Marcuse is the son of philosopher and critical theorist Herbert Marcuse. He was born in Berlin and immigrated to the US in 1933 at the beginning of the Third Reich. He obtained a JD from Yale Law School (1952) and a PhD from UC Berkeley in City and Regional Planning (1972). He began his career as a lawyer in New Haven and Waterbury, Connecticut, where he served on the Board of Alderman and participated in the Freedom Summer in Mississippi in 1964. After he completed his Ph.D. he became a professor of urban planning at UCLA from 1972 until 1975 and at Columbia University from 1975 to 2003. He has written extensively on the right to the city and the Occupy movement.

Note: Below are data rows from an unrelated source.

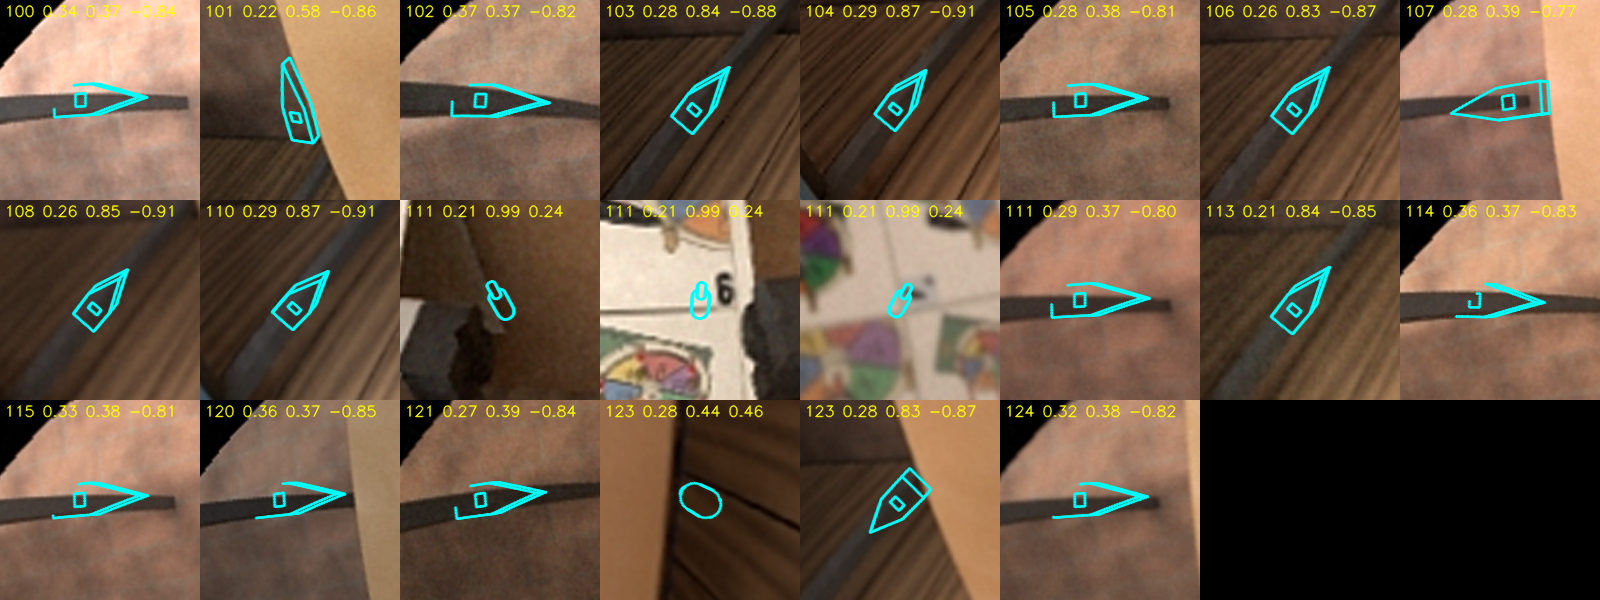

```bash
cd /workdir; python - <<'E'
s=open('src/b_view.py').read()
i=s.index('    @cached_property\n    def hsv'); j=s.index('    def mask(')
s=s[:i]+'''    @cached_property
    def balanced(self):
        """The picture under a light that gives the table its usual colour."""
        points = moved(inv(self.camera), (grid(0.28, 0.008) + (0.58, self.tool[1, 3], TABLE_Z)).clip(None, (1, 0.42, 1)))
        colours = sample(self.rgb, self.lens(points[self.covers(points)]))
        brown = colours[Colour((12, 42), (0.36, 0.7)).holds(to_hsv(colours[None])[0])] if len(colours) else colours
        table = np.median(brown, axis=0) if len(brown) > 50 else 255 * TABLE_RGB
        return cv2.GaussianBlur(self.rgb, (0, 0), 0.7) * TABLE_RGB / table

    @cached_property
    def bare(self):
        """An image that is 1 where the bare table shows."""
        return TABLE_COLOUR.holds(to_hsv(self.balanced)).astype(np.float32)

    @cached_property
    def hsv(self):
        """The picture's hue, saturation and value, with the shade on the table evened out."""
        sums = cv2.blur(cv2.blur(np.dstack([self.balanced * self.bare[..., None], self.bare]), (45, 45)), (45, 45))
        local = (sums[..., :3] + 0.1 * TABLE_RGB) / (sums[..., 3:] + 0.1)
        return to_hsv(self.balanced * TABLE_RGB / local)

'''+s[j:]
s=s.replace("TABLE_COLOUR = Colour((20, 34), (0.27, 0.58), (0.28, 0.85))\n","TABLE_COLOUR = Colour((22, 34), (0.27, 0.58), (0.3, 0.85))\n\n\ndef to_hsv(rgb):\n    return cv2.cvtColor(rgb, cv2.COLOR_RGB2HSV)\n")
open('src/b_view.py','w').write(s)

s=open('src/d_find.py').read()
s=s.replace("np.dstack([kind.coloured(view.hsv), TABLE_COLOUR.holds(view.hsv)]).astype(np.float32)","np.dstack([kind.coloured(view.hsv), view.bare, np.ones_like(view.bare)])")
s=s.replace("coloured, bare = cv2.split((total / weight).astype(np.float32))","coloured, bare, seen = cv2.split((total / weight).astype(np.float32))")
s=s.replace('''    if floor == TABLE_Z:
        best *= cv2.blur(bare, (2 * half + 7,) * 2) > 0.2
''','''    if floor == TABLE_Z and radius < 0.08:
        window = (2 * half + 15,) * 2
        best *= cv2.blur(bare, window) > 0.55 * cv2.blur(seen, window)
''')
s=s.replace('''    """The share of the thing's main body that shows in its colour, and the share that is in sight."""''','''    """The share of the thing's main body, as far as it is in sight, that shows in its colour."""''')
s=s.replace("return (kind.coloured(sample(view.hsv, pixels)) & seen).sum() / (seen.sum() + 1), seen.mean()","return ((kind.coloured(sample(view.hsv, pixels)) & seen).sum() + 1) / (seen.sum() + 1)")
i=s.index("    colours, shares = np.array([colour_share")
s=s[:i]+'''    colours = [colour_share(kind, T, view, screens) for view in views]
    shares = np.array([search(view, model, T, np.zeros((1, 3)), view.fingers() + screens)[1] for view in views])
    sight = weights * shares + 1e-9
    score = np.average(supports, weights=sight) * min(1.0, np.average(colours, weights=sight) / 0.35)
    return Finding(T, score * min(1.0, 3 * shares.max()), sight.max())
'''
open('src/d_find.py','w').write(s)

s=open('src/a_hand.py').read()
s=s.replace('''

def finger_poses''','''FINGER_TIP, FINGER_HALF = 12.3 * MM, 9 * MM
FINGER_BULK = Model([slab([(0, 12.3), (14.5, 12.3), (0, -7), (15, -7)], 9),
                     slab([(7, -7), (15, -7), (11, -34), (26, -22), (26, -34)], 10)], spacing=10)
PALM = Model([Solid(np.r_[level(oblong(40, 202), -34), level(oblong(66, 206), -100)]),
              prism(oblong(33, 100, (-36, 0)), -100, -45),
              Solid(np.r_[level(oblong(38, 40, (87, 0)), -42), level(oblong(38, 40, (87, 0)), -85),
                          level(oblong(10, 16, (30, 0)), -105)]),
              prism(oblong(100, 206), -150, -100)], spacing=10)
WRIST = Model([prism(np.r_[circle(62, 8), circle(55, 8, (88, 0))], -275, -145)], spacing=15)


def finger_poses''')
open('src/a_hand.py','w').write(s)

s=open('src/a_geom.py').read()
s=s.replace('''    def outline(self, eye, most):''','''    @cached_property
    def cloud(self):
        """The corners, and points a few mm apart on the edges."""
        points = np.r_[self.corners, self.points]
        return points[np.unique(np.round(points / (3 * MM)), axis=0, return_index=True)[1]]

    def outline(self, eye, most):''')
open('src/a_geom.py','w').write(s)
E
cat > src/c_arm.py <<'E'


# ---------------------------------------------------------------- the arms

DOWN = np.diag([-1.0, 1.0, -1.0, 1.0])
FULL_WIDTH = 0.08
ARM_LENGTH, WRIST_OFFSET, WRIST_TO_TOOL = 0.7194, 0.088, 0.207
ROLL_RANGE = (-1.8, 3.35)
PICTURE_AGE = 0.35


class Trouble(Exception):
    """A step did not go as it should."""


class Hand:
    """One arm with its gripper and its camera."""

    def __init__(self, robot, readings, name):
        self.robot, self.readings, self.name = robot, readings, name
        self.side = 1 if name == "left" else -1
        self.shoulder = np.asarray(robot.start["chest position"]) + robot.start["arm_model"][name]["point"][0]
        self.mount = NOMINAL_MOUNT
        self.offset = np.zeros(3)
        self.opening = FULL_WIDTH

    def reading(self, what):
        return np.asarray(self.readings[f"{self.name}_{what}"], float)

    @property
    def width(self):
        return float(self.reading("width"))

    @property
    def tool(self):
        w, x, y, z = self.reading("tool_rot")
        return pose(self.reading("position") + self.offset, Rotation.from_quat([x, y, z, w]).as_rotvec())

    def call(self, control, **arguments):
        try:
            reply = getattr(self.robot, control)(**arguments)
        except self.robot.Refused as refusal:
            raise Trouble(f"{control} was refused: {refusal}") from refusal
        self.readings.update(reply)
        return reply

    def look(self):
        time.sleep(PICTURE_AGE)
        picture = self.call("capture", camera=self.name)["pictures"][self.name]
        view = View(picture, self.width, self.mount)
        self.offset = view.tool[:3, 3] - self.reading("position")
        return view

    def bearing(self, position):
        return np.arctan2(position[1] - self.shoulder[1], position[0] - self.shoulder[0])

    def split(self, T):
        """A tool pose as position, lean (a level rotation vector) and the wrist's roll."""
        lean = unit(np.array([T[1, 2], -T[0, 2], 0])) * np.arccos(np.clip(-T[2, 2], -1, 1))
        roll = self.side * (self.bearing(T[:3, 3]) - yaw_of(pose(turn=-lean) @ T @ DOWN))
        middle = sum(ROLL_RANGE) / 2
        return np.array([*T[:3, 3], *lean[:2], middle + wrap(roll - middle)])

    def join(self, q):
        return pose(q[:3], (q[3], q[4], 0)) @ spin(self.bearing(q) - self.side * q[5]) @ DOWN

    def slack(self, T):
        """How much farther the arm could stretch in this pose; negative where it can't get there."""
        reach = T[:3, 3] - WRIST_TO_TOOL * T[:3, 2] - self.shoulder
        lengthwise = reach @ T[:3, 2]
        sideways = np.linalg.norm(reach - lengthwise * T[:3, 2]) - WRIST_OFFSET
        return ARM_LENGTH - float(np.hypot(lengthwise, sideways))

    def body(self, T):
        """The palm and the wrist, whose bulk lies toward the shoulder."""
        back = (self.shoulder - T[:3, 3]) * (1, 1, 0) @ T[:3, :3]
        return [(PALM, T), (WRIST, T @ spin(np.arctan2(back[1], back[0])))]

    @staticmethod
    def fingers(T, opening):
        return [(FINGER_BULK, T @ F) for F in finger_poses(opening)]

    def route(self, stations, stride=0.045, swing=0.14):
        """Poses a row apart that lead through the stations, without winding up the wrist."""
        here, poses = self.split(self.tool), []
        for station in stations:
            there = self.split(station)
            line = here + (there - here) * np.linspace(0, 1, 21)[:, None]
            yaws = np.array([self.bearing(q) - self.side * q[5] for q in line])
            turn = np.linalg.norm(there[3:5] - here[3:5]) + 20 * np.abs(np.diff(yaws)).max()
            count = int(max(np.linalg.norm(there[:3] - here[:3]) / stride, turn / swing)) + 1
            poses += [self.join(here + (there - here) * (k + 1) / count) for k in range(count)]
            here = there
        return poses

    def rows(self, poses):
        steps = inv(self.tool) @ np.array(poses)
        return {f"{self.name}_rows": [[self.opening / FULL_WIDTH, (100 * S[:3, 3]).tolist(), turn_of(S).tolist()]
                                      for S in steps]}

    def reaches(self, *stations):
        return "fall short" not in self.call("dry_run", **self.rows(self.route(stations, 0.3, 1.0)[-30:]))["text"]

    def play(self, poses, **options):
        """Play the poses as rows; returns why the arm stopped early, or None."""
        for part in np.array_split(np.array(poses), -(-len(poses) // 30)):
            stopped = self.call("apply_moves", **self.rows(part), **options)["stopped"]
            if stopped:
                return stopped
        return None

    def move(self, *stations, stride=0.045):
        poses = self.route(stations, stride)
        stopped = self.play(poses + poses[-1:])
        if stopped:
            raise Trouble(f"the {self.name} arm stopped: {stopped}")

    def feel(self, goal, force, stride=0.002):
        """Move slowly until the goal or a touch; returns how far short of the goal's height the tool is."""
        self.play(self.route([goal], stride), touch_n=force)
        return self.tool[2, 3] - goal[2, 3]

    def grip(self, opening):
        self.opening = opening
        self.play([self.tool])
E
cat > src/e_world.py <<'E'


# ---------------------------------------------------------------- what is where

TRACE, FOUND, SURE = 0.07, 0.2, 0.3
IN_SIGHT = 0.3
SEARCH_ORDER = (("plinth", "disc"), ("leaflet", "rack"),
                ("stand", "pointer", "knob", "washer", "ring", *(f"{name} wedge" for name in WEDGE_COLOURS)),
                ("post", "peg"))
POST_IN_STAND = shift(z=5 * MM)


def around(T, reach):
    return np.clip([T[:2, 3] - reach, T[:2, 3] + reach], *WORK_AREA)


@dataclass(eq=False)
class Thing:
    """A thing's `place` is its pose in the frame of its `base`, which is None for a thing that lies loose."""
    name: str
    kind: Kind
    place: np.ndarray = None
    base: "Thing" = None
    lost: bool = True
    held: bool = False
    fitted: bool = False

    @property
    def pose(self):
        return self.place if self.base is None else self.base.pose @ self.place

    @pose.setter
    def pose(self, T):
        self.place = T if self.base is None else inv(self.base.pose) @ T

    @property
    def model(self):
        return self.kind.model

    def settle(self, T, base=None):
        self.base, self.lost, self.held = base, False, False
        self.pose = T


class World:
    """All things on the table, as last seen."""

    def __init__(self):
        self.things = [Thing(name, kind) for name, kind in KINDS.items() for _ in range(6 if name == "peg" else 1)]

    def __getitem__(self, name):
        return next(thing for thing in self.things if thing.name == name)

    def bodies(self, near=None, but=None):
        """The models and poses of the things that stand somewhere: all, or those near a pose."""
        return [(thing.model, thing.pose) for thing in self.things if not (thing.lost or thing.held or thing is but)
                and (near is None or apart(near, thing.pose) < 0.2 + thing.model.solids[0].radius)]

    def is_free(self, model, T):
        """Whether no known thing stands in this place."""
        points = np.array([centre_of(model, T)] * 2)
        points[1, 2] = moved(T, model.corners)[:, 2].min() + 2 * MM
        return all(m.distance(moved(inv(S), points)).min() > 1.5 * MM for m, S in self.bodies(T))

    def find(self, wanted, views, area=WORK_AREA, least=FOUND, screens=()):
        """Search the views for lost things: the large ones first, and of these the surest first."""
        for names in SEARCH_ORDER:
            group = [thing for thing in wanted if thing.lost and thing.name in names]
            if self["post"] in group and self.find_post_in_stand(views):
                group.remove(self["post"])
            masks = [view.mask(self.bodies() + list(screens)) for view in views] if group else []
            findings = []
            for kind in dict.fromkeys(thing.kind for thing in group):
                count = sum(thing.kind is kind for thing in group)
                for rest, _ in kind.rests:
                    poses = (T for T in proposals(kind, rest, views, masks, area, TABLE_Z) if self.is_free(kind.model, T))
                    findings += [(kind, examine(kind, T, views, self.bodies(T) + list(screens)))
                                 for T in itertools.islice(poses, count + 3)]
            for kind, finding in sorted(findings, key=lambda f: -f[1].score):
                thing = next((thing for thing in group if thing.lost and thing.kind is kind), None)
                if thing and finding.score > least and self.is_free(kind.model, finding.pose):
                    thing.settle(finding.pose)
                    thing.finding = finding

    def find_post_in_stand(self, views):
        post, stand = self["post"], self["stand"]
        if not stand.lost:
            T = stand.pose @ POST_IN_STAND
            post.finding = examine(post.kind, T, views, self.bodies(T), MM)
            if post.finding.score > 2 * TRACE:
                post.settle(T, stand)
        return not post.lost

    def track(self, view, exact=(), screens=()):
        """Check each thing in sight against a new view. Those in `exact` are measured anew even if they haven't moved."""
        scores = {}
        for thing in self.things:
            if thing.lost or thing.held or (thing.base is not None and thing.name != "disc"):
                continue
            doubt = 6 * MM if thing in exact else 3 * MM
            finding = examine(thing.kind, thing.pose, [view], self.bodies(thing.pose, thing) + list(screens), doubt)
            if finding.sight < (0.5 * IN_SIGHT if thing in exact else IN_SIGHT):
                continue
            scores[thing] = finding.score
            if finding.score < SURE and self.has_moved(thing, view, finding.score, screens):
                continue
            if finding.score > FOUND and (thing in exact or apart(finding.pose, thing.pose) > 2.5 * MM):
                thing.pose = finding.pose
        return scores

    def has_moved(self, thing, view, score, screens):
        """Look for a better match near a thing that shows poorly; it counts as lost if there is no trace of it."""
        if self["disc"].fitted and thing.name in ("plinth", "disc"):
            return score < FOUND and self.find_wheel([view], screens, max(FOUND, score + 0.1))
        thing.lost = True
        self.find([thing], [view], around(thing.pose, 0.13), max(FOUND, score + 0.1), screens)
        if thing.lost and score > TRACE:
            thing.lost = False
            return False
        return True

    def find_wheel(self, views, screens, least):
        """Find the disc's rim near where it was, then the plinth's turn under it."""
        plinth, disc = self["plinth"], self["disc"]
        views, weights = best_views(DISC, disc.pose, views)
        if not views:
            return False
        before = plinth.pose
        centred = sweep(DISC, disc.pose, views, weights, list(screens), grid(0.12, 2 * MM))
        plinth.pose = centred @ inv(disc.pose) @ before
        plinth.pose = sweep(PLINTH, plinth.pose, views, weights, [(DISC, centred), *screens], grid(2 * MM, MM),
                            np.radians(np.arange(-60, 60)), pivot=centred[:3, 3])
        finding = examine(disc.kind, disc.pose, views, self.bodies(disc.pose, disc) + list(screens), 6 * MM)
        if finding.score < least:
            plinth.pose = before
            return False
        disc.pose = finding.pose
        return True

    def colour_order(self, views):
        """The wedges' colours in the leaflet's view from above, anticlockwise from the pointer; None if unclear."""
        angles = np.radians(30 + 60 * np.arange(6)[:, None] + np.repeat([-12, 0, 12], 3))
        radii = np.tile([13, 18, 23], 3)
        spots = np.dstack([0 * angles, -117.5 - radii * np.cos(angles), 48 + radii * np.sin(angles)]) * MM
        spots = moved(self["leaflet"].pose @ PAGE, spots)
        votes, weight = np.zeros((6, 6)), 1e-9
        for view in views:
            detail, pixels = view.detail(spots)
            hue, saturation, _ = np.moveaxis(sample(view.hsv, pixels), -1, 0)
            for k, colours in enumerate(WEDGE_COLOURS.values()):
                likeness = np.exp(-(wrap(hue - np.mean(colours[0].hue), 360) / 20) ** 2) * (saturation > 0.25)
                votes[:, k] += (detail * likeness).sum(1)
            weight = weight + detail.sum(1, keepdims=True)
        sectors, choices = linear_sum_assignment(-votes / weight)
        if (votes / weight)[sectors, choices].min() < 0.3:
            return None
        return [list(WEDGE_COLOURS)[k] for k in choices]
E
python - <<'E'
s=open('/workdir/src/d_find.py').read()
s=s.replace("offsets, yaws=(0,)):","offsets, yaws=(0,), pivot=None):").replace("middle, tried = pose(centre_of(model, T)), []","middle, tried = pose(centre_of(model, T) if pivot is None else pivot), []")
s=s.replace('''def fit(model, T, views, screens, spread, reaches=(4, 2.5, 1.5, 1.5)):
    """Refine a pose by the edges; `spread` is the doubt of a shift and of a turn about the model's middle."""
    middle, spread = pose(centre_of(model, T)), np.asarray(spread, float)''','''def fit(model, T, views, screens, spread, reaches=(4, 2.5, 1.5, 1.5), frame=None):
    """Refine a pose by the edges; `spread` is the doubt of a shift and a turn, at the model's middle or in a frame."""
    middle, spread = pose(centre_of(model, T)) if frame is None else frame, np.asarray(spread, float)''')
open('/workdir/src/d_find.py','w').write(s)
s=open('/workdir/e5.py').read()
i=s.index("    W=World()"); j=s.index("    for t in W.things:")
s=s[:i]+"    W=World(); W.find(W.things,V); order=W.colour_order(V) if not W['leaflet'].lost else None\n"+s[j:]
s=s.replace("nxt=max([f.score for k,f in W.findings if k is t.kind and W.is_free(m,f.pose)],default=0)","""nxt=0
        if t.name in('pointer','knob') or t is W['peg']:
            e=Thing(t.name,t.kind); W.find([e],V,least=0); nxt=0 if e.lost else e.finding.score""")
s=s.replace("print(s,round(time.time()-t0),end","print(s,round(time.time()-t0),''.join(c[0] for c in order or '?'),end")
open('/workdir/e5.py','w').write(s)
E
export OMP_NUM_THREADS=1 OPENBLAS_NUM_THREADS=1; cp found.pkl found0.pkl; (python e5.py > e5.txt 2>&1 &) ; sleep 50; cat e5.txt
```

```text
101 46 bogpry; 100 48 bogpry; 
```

Marcuse has three children with his wife Frances (née Bessler): novelist Irene Marcuse (born 1953), UC Santa Barbara history professor Harold Marcuse (born 1957), and Andrew Marcuse (born 1965).
Books and publications
- Peter Marcuse (1991). Missing Marx: A Personal and Political Journal of a Year in East Germany, 1989-1990. Monthly Review Press. ISBN 0853458278.
- Peter Marcuse (2002). Of States and Cities: The Partitioning of Urban Space. Oxford University Press. ISBN 019829719X.
- Peter Marcuse (2011). Cities for People Not for Profit: Critical Urban Theory. Taylor and Francis.
- Madden, David; Marcuse, Peter (2016). In Defense of Housing: The Politics of Crisis. Verso Books. ISBN 9781784783549.